Friday, January 14, 2011

The other night I had my first four-handed catch, and it was thrilling. I still get a little giddy when I think of it, and I'm looking forward to my first solo catch and how exciting THAT will be. It's like nothing else. To be the first one to have your hands on that new little life. All soft and warm and slimy and lovely. To pass her off to the hands and breasts of her waiting mother. The reward for all of that effort and hard work and pain. Birth is so beautiful. It's messy, true (I ended up somehow squirting blood all up my arm and all over my preceptor when I cut the cord. Oops!), and it involves immense amounts of pain, but it is SO beautiful. And as a student, just starting out on this adventure called midwifery, I'm so grateful to the women and families who help teach me, and welcome me to be a part of their experience - one of the most intimate, personal, beautiful, painful and possibly traumatic, and definitely life-changing experiences that there is. It's amazing that I get to be involved in this on a regular basis. That this is going to be my life work. And every time, the wonder and awe of it all is the same. It is the same as the first time I saw it happen, almost ten years ago now. I hope that never ever lessens, regardless of how many times I see it happen.

Monday, January 03, 2011

I love the way the afternoon light pours in the window of my new bedroom, reflecting off the mirror and glowing on my clothes hanging in the closet, all soft and orange. Rachel says it's the best room in the house for light. It makes me so glad I'm no longer in a basement. I'd much rather be three floors up, able to sit on the floor in front of the window and look out over the surrounding yards and houses, the sky and trees. Much better than being at grass level and looking out at the wall of the neighbour's garage. I like the angles in the ceiling. I've always been partial to sloped ceilings. Rach and I are planning on painting the room, and I'm excited about this, but can't decide if we should go shades of green or rusty red orange. Too bad it'll only be home for four months.

I wish I had red hair sometimes. The pretty curly kind.

I'm feeling lots about tomorrow. Anxious, excited, terrified, impatient. I feel like it's something really big. Like so much is hanging on this experience, and whether or not I can pull it off. My entire future. Yikes.
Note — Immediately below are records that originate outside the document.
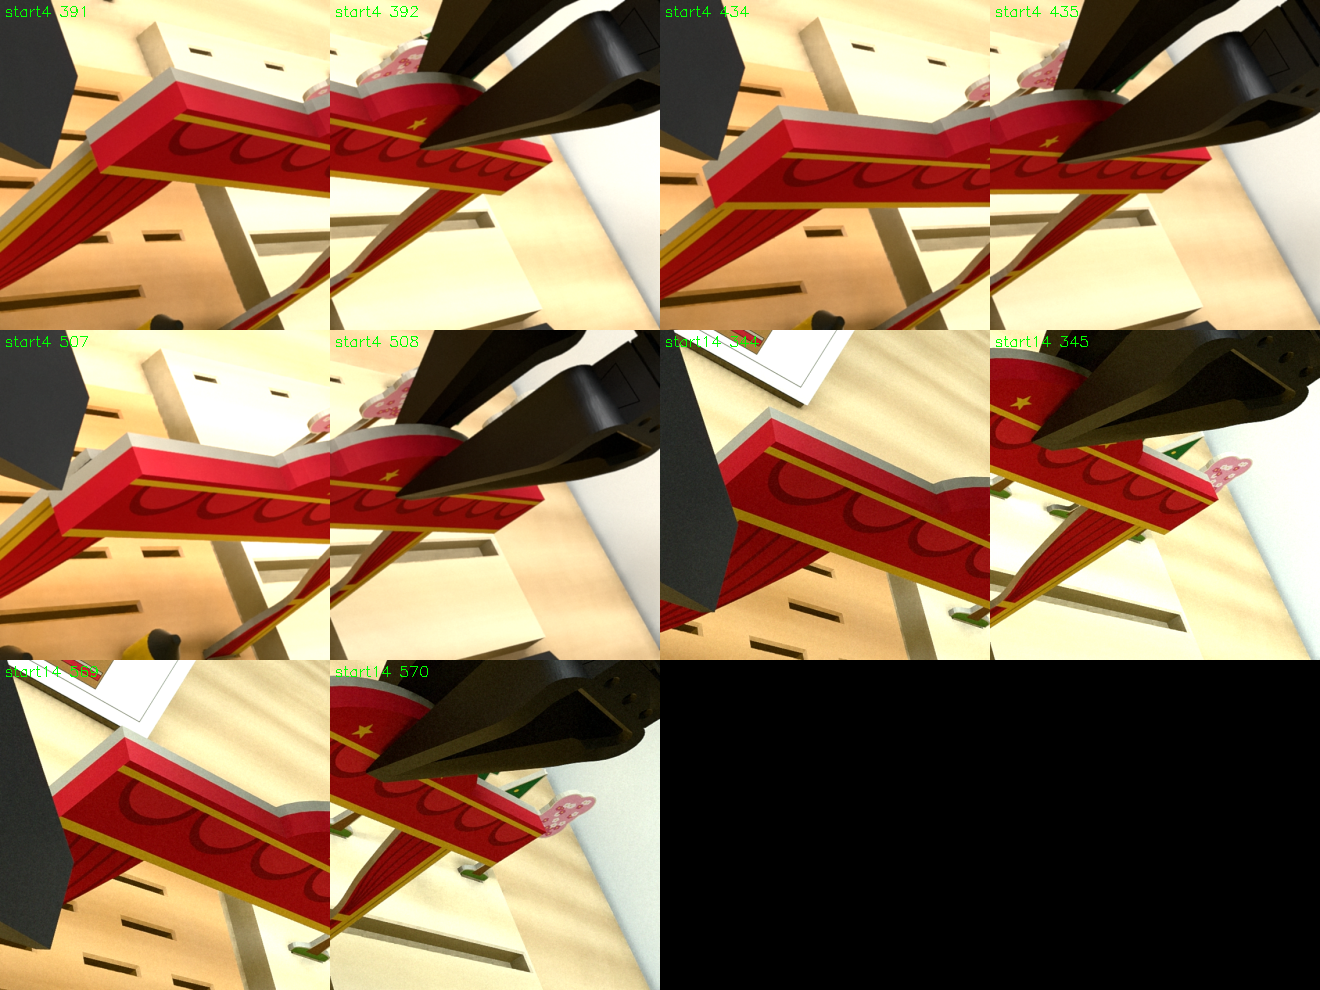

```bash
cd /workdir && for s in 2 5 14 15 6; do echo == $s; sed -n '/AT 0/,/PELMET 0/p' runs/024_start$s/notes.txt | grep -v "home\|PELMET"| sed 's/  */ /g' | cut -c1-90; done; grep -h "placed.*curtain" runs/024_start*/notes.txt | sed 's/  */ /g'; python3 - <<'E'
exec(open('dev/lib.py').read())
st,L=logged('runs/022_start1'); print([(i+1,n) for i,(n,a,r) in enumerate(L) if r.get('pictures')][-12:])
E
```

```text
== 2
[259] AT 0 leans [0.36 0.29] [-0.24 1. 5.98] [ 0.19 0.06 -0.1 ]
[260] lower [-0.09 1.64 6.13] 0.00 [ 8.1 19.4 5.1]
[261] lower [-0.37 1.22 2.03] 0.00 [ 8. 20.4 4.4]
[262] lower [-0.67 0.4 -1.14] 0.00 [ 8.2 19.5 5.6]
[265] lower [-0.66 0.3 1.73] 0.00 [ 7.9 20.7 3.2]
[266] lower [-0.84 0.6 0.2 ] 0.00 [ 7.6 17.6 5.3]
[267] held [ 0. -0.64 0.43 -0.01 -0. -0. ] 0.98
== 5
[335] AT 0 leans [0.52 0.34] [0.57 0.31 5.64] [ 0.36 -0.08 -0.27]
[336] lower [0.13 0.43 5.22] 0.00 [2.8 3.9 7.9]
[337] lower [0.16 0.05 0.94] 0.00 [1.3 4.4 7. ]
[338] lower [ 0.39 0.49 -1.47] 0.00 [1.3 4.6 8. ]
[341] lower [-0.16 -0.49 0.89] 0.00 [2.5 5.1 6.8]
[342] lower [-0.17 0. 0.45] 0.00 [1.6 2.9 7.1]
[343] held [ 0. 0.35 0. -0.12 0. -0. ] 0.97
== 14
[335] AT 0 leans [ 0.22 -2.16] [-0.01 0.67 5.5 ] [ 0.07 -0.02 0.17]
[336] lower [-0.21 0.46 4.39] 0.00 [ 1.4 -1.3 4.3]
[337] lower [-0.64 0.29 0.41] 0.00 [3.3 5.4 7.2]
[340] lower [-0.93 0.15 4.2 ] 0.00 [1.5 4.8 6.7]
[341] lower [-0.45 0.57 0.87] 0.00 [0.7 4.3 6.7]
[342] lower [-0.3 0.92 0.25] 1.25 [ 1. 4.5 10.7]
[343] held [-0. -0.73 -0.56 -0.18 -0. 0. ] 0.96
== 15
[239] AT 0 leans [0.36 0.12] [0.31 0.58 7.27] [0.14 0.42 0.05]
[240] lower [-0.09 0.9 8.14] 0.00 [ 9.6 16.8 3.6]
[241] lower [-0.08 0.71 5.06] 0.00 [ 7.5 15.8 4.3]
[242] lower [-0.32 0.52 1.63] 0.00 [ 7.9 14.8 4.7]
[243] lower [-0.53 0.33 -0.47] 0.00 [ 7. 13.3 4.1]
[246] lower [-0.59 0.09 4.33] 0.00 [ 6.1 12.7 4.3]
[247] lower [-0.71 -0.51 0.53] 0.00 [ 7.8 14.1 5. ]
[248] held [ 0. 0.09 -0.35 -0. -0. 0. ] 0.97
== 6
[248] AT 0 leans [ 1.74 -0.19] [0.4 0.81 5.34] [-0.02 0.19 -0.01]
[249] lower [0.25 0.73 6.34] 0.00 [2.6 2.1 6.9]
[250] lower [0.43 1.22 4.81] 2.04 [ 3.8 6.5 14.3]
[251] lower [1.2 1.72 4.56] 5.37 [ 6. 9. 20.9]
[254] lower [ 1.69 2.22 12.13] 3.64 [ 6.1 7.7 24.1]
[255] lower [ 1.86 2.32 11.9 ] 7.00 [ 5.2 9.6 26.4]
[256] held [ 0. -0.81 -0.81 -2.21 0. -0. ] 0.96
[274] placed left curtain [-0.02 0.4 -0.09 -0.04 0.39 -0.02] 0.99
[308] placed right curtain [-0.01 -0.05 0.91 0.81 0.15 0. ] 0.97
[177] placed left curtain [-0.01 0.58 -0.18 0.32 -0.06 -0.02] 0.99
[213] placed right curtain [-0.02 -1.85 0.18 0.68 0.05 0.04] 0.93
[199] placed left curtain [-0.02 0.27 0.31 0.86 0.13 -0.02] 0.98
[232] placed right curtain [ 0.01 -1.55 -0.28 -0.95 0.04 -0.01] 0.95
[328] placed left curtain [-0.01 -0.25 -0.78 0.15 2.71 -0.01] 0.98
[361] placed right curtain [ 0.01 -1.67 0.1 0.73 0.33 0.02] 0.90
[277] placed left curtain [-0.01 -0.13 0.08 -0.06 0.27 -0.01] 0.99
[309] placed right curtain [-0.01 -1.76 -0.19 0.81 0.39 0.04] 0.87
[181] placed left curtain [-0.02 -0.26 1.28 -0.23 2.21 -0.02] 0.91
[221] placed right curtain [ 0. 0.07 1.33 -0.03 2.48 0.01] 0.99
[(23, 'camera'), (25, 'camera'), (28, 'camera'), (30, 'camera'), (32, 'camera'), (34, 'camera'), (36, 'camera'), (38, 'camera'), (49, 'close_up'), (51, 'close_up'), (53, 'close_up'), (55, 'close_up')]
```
On new year's we were talking about if we are private people, and Rachel recalled Colin telling her about our sleepovers. I'd forgotten about those sleepovers. We'd spread sleeping bags on the floor in the family room in front of the wood stove, my brother and me. We'd watch the flames consuming the wood, and we'd share secrets in whispers. Or rather, he'd share secrets. He'd ask me about things in my life, and I'd have nothing to say, so I would just listen to him. I suppose I am a private person. I don't readily share secrets, and I guess I never have.